Cette rencontre rare donnera naissance au projet Aérolite, qui aura lieu au Centre Pompidou. Une performance sous forme de conversation à trois, où Xavier Veilhan, JB Dunckel et Nicolas Godin s’appliqueront à bousculer les proportions, musiques et materiaux. Il y sera question, évidemment, de mouvement, d’apesanteur, de ‘moment futuriste’ et de météorite.
Un choc des cultures et un combat éphémère contre le temps qui passe et les oeuvres qui restent.

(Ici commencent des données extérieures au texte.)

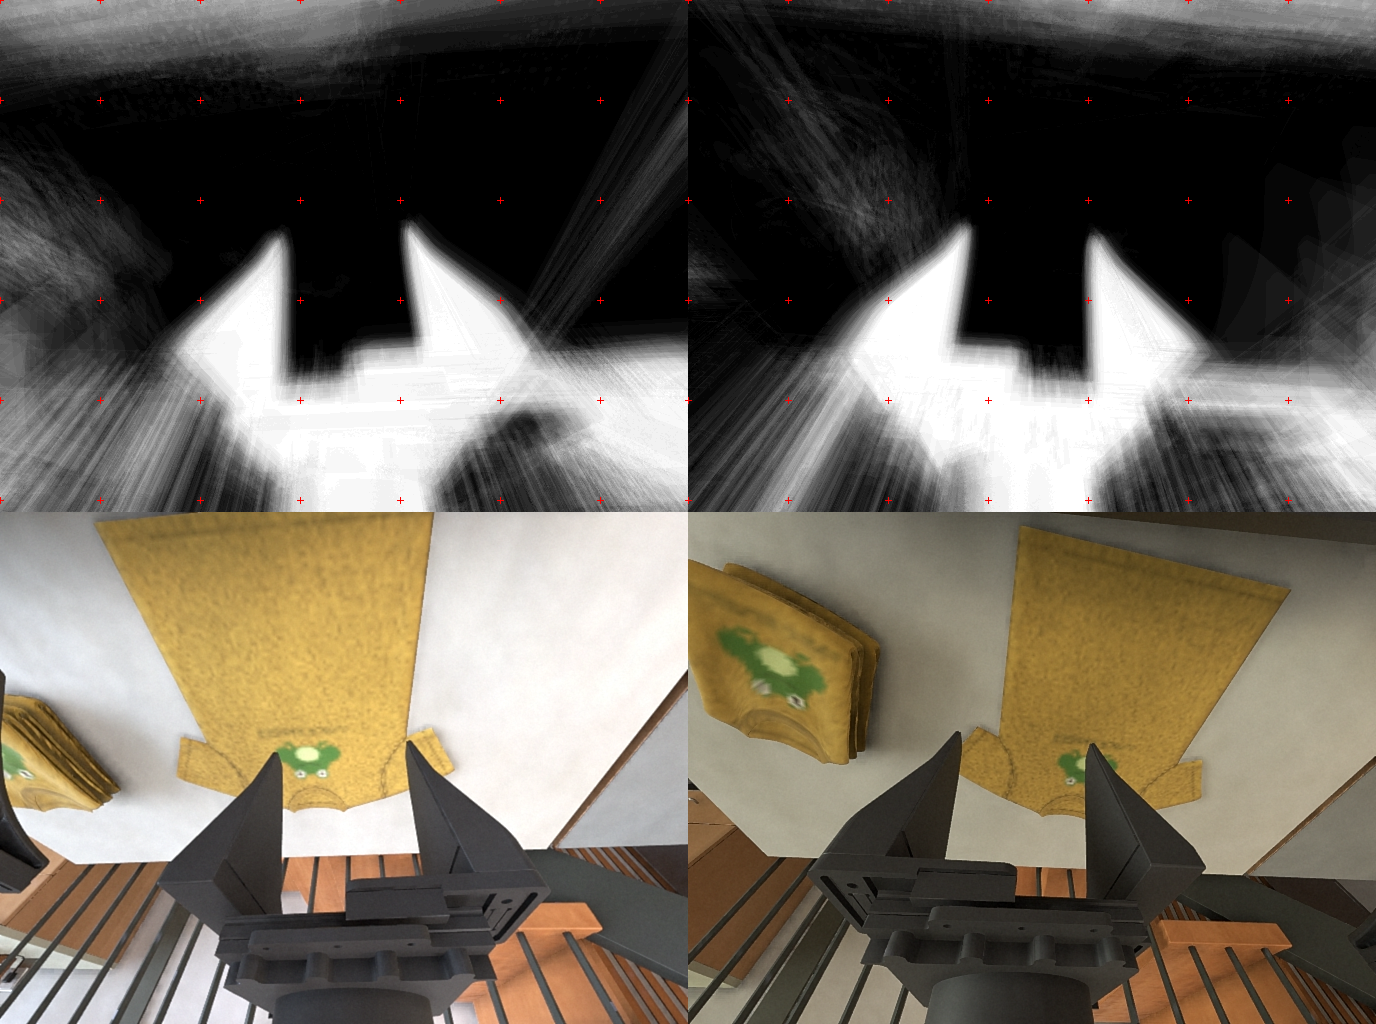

Pocket Symphony (EMI), sortie le 5 mars 2007
Aérolite, un spectacle de Xavier Veilhan composé et interprété par JB Dunckel et Nicolas Godin, avec la collaboration de Alexis Bertrand et produit par l’Agence Eva Albarran et Nathalie Viot.
À l’occasion de l’exposition « Airs de Paris » présentée au Centre Pompidou du 25 avril au 20 août 2007.